The Dead Poets Foundation is developing a website to provide visitors with resources for mental health issues. Hemingway said she also wants to include breathing techniques on the website, as breathing and meditation exercises have been vital to her mental health practice.

Barefoot Life is launching “The Barefoot Life Show” podcast this month. Hemingway hopes to create a community for listeners who may be struggling.

“Bobby and I like to say you take the ‘I’ out of illness and you add ‘we’ and it becomes wellness,” Hemingway said. “Wellness is a community gathering together.”

Hemingway hopes to interview experts in breathing techniques like James Nestor, experts in soil and farm-to-table systems and other celebrities who share her interests.

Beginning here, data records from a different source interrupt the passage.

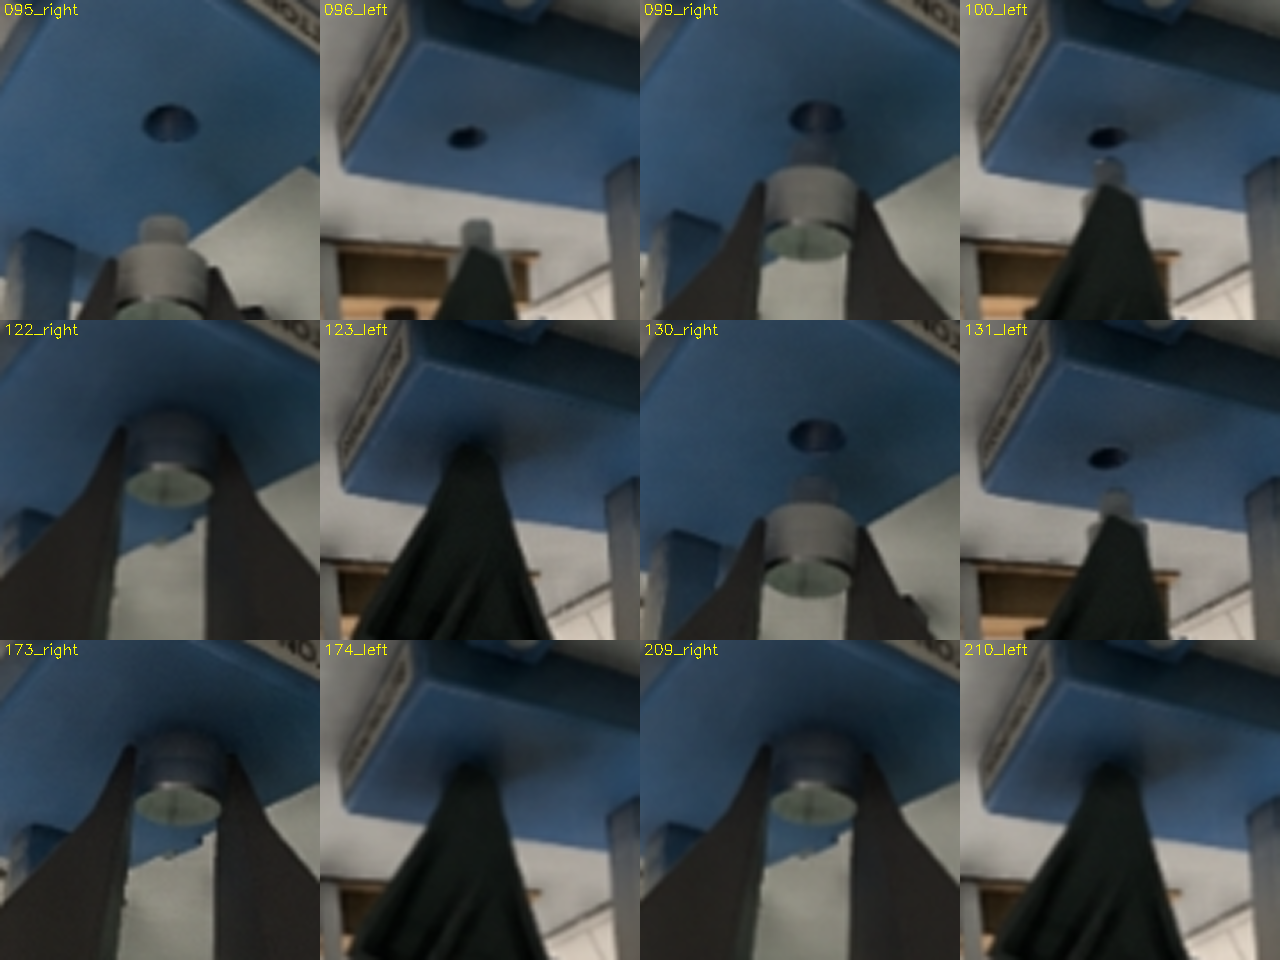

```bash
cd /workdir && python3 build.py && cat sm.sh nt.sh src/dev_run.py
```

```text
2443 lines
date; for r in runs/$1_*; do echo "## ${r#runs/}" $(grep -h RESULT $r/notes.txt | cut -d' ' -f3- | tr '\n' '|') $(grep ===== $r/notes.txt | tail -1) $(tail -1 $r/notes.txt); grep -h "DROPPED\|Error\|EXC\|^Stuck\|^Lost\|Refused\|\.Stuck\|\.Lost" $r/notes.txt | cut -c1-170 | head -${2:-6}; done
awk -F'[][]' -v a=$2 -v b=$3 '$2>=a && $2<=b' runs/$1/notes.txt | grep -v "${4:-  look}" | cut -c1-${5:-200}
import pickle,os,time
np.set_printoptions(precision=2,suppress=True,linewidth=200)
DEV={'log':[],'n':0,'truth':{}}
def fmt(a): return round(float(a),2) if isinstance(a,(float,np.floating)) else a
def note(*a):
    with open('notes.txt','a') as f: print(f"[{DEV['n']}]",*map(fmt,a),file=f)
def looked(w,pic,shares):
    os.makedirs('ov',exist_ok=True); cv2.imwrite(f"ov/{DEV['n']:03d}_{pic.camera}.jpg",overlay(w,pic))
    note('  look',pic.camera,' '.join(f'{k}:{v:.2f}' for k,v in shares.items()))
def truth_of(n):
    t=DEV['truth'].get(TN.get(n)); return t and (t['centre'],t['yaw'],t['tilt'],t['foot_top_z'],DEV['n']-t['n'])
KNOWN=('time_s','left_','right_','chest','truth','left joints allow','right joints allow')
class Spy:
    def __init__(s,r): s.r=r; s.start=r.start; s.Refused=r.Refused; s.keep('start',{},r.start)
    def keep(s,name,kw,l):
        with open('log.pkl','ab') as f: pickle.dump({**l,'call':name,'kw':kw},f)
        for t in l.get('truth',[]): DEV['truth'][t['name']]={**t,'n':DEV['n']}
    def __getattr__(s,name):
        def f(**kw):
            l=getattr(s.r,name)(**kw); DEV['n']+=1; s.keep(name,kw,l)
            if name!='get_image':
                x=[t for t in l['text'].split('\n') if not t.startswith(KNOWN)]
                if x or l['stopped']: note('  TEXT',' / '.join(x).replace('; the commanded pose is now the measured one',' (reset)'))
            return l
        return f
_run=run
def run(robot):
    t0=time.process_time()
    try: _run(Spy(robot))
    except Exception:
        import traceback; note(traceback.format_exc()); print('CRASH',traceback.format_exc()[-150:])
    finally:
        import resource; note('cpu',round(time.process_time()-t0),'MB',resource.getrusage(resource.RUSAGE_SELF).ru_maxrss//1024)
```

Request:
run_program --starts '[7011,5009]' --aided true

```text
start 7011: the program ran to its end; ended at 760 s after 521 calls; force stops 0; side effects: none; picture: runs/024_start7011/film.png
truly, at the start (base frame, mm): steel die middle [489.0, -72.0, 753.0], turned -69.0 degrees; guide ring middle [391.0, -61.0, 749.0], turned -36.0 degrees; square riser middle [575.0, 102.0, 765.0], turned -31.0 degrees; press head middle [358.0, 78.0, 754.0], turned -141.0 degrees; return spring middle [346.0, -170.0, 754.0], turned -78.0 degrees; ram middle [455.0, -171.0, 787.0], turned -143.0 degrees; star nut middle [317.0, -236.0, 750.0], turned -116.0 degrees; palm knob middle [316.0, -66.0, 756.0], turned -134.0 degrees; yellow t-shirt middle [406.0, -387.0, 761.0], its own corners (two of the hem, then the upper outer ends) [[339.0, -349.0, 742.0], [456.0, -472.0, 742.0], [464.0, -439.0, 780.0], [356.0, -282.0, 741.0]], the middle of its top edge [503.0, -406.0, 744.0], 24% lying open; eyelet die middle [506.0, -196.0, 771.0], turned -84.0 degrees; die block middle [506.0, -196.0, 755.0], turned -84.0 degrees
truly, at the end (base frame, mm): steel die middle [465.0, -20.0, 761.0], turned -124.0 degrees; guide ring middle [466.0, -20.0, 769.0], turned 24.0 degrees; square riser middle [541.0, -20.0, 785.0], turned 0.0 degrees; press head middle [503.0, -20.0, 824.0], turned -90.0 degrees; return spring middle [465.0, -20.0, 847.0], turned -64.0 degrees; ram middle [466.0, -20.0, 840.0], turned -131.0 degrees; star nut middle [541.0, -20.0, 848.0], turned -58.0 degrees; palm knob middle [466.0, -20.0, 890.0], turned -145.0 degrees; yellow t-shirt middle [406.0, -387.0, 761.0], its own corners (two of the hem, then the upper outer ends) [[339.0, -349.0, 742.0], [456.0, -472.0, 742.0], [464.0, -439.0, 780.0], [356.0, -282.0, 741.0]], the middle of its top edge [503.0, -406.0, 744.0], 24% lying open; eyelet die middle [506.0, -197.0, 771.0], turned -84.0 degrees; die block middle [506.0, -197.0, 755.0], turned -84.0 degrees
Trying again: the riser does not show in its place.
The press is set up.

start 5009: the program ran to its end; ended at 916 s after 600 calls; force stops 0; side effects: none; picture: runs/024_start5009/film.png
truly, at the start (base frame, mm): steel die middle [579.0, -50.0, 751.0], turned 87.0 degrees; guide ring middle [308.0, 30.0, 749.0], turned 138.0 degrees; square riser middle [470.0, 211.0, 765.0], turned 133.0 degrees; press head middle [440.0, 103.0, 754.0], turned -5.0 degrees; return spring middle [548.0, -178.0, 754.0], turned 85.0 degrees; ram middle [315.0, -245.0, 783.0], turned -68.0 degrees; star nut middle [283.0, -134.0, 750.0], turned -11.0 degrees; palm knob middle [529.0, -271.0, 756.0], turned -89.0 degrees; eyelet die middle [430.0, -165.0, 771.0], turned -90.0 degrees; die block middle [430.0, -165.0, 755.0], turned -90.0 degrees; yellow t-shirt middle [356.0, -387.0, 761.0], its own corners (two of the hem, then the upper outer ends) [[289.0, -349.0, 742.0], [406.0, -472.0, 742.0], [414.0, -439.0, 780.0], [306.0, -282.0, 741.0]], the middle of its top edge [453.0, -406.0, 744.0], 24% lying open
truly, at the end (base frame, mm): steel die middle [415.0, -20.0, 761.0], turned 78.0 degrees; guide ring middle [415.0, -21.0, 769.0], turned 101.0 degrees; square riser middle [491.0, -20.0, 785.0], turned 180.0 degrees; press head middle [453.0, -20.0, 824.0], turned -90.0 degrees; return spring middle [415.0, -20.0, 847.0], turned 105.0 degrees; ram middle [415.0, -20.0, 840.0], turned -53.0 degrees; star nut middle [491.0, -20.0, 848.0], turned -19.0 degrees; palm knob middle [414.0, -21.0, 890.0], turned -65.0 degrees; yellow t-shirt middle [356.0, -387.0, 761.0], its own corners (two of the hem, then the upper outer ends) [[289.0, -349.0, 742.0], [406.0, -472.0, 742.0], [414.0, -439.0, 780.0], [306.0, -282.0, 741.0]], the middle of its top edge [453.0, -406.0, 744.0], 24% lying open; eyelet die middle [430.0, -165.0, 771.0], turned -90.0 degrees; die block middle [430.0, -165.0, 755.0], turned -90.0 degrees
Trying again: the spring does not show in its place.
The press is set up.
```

“We’ll be talking to experts, scientists that back up these things,” Hemingway said.

Her movies made a difference, too

After “Lipstick” and “Manhattan,” Hemingway earned starring roles in “Personal Best,” the Dorothy Stratten biopic “Star 80” and “The Mean Season.” Looking back at her film work, Hemingway realized many of her films tackled social issues.

In “Personal Best,” Hemingway played a track athlete who begins a relationship with her teammate. Hemingway says it was groundbreaking to tackle LGBTQ relationships in a mainstream movie in 1982.

“Maybe they weren’t the biggest box office [hits] but I never realized the impact that they would have,” Hemingway said. “Then, everything was taboo. It was all new.”

Hemingway played a role in LGBTQ depictions on television when she kissed Roseanne Barr in a 1994 episode of the comedian’s sitcom. The episode was controversial in 1994, but Hemingway hopes it helped pave the way for more portrayals of LGBTQ characters on television.

“Now, we have labels for all the movements,” Hemingway said. “Whereas at the beginning of a movement, you don’t know if you’re in a movement because you’re just a part of it. Then you find out that you’re a part of something that changes the way we look at things.”

While acting as a teenager, and coping with undiagnosed depression, Hemingway realized she was searching for a sense of family among her film crews. Those proved to be short-lived, as cast and crew dispersed once filming wrapped.

“I would go into depression afterwards because the fake families that I created in my mind were all of a sudden gone,” Hemingway said. “Because I was so young, I didn’t understand what it was that I was going through.”

When she does pursue film and television projects, Hemingway says she can now manage her depression. In addition to breathing and meditation, Hemingway uses techniques such as yoga.

She says she has also had success with brainwave technologies, which synchronize the hemispheres of the brain to create new neural pathways. However, there is little medical research on the technique yet.

“I was in fight or flight most of my life,” Hemingway said. “When I was pulled out of that, I was like holy [expletive], you can be happy every day? This is brand new.”

Future acting projects for Hemingway may include a television series adaptation of the Ernest Hemingway memoir “A Movable Feast,” which she would also produce. She also hopes to direct an independent film.

“I don’t need to be a featured actor anymore to feel as though I’m being creative or making a contribution,” Hemingway said.

“The Wall of Mexico” is available on video-on-demand Tuesday.